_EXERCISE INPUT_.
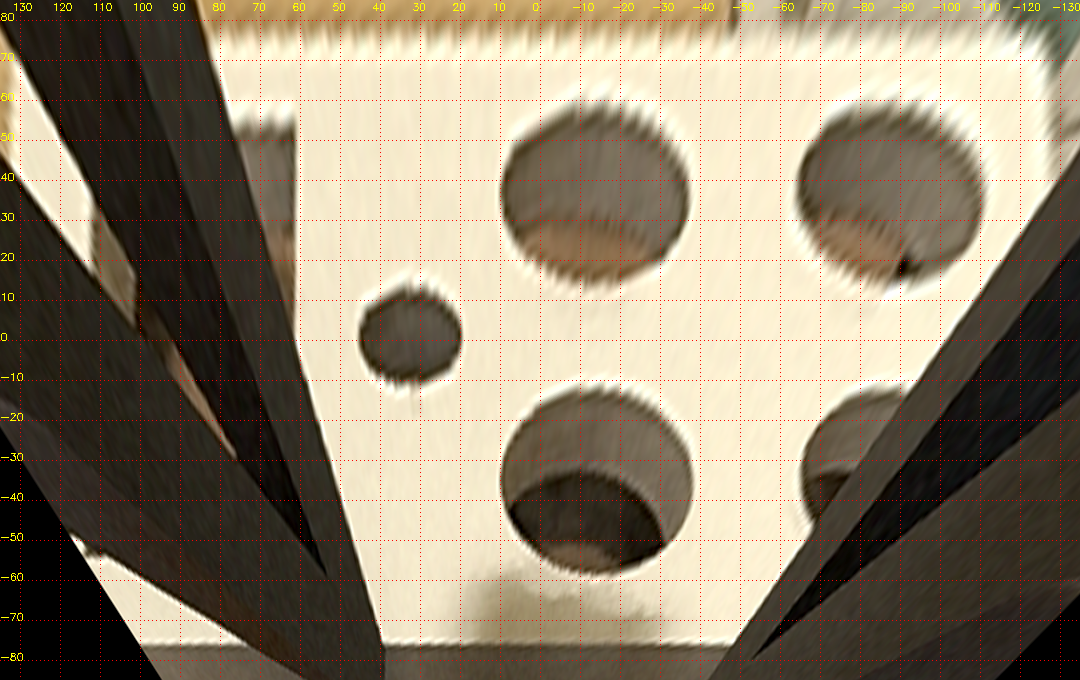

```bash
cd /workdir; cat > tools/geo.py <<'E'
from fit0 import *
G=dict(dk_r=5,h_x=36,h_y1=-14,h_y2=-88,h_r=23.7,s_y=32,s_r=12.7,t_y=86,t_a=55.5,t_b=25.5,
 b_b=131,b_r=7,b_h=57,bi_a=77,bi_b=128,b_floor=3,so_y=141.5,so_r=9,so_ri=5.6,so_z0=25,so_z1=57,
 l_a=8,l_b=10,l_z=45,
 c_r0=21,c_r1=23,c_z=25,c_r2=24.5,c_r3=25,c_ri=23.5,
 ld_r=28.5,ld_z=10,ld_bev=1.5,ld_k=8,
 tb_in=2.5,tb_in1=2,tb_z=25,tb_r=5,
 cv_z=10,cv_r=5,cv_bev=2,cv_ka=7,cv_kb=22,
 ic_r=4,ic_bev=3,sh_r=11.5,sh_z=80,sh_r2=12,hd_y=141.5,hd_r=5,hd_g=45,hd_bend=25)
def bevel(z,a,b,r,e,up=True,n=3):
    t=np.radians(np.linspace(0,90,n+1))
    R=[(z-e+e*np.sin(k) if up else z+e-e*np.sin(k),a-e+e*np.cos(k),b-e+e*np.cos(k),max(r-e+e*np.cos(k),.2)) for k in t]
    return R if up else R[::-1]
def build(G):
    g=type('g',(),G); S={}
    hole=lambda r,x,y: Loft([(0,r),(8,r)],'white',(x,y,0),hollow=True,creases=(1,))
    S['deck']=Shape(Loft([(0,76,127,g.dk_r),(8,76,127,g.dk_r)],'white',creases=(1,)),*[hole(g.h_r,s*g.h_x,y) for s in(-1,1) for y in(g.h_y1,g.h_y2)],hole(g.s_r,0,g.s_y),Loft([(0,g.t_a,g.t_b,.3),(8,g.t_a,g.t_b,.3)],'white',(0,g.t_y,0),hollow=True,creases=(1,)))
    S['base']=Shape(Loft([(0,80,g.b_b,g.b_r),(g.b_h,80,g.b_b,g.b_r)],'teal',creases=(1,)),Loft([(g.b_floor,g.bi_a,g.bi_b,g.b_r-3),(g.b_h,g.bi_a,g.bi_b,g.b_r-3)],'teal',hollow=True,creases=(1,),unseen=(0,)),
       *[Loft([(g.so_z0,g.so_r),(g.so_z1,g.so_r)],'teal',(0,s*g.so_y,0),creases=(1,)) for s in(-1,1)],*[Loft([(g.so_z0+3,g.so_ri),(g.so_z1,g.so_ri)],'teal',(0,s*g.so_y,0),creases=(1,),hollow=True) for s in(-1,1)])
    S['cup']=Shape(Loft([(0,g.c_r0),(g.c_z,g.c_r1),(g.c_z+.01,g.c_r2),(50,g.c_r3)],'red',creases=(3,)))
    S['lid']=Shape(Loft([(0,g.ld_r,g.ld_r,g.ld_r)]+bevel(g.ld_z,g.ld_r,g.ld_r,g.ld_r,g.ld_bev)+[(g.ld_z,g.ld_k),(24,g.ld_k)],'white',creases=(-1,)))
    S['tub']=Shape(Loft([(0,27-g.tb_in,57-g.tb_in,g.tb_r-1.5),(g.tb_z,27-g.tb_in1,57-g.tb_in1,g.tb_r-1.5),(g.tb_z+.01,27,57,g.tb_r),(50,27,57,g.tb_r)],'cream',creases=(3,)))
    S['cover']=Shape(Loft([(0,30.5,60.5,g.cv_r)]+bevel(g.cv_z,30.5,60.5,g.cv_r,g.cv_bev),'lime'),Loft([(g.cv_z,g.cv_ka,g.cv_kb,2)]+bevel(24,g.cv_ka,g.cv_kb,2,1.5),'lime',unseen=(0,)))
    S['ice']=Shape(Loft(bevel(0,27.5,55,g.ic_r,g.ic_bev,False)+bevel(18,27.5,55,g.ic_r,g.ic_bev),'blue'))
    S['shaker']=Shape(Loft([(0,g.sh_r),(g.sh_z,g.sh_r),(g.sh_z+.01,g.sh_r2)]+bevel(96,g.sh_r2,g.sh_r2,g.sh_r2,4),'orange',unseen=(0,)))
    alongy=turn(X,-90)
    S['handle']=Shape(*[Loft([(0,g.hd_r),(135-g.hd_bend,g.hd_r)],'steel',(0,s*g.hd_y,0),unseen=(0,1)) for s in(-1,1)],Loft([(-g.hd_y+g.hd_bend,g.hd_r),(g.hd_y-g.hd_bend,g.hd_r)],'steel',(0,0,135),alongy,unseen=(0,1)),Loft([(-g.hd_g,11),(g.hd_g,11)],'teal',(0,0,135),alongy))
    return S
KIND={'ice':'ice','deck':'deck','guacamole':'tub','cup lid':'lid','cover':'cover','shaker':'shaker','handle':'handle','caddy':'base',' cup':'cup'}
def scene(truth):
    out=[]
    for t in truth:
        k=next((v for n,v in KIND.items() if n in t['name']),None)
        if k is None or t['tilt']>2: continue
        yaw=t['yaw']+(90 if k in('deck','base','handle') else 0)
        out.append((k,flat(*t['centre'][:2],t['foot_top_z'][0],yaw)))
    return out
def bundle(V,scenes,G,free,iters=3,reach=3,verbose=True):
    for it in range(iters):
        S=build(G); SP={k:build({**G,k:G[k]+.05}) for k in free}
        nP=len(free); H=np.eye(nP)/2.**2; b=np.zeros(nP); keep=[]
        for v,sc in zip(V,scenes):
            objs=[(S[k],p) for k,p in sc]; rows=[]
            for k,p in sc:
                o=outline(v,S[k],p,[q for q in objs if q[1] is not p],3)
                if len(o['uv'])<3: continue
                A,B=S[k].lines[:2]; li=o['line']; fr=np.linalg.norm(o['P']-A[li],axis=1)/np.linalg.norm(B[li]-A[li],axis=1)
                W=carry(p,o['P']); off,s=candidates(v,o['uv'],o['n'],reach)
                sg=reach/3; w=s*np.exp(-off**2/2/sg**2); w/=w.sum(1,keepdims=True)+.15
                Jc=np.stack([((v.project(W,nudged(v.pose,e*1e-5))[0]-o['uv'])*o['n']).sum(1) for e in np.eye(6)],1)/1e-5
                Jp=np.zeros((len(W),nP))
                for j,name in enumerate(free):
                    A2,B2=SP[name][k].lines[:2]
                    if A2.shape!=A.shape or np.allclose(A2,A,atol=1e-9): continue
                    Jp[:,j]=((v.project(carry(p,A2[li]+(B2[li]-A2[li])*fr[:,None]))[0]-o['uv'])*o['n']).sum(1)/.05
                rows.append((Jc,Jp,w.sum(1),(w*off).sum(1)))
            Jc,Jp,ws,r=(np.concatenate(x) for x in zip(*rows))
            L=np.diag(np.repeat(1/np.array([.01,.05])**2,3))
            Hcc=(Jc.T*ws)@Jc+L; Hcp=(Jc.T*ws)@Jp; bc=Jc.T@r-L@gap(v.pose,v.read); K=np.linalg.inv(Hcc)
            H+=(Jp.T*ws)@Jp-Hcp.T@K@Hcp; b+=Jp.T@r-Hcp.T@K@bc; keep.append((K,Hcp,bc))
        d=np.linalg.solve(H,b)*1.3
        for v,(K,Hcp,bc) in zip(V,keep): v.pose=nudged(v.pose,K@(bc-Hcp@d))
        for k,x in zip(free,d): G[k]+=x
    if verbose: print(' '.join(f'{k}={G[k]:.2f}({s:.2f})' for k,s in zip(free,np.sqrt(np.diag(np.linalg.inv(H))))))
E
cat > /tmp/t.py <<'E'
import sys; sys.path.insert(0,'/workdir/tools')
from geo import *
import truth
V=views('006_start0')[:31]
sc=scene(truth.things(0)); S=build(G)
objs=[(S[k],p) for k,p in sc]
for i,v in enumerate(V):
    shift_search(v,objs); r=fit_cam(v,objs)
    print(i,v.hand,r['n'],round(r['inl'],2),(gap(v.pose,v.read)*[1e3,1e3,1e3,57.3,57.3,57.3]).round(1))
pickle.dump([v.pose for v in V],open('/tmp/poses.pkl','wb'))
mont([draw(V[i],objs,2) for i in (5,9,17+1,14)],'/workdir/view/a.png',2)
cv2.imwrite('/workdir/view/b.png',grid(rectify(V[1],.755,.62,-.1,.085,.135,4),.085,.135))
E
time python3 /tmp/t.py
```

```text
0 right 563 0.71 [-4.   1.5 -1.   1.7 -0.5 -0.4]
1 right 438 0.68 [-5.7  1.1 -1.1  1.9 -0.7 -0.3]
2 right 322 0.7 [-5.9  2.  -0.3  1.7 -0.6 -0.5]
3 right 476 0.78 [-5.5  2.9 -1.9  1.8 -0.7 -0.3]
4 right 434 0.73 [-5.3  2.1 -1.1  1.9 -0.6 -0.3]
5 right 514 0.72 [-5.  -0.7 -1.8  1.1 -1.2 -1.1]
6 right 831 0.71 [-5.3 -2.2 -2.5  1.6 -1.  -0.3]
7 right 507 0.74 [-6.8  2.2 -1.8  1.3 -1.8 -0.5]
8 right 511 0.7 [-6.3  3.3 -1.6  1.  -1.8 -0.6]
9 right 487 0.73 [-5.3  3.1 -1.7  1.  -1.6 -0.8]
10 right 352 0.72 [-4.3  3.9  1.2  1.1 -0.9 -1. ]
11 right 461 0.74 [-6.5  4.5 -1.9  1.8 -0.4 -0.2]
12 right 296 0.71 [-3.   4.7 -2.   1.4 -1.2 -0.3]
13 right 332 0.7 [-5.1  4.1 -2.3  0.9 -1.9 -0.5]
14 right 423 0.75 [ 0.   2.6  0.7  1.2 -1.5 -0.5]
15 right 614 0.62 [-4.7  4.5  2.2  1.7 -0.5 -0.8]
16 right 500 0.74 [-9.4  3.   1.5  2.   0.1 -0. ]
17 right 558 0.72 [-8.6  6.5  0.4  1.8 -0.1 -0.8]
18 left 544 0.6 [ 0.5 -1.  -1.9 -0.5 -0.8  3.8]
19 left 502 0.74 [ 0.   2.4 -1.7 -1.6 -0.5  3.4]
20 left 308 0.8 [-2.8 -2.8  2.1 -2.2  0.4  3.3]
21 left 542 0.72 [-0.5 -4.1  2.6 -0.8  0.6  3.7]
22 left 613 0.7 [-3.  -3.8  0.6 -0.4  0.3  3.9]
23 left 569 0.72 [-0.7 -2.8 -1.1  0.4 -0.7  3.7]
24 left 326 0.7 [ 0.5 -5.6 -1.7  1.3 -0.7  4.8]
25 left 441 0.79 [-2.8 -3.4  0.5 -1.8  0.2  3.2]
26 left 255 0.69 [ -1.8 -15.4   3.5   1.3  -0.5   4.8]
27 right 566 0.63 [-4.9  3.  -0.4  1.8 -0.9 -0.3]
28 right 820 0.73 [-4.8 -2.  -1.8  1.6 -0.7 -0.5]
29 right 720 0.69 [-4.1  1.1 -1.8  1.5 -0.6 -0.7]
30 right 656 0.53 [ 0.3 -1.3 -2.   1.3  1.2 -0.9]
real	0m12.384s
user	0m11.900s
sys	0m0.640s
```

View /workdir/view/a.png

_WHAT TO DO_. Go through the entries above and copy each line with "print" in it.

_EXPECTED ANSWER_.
    if verbose: print(' '.join(f'{k}={G[k]:.2f}({s:.2f})' for k,s in zip(free,np.sqrt(np.diag(np.linalg.inv(H))))))
    print(i,v.hand,r['n'],round(r['inl'],2),(gap(v.pose,v.read)*[1e3,1e3,1e3,57.3,57.3,57.3]).round(1))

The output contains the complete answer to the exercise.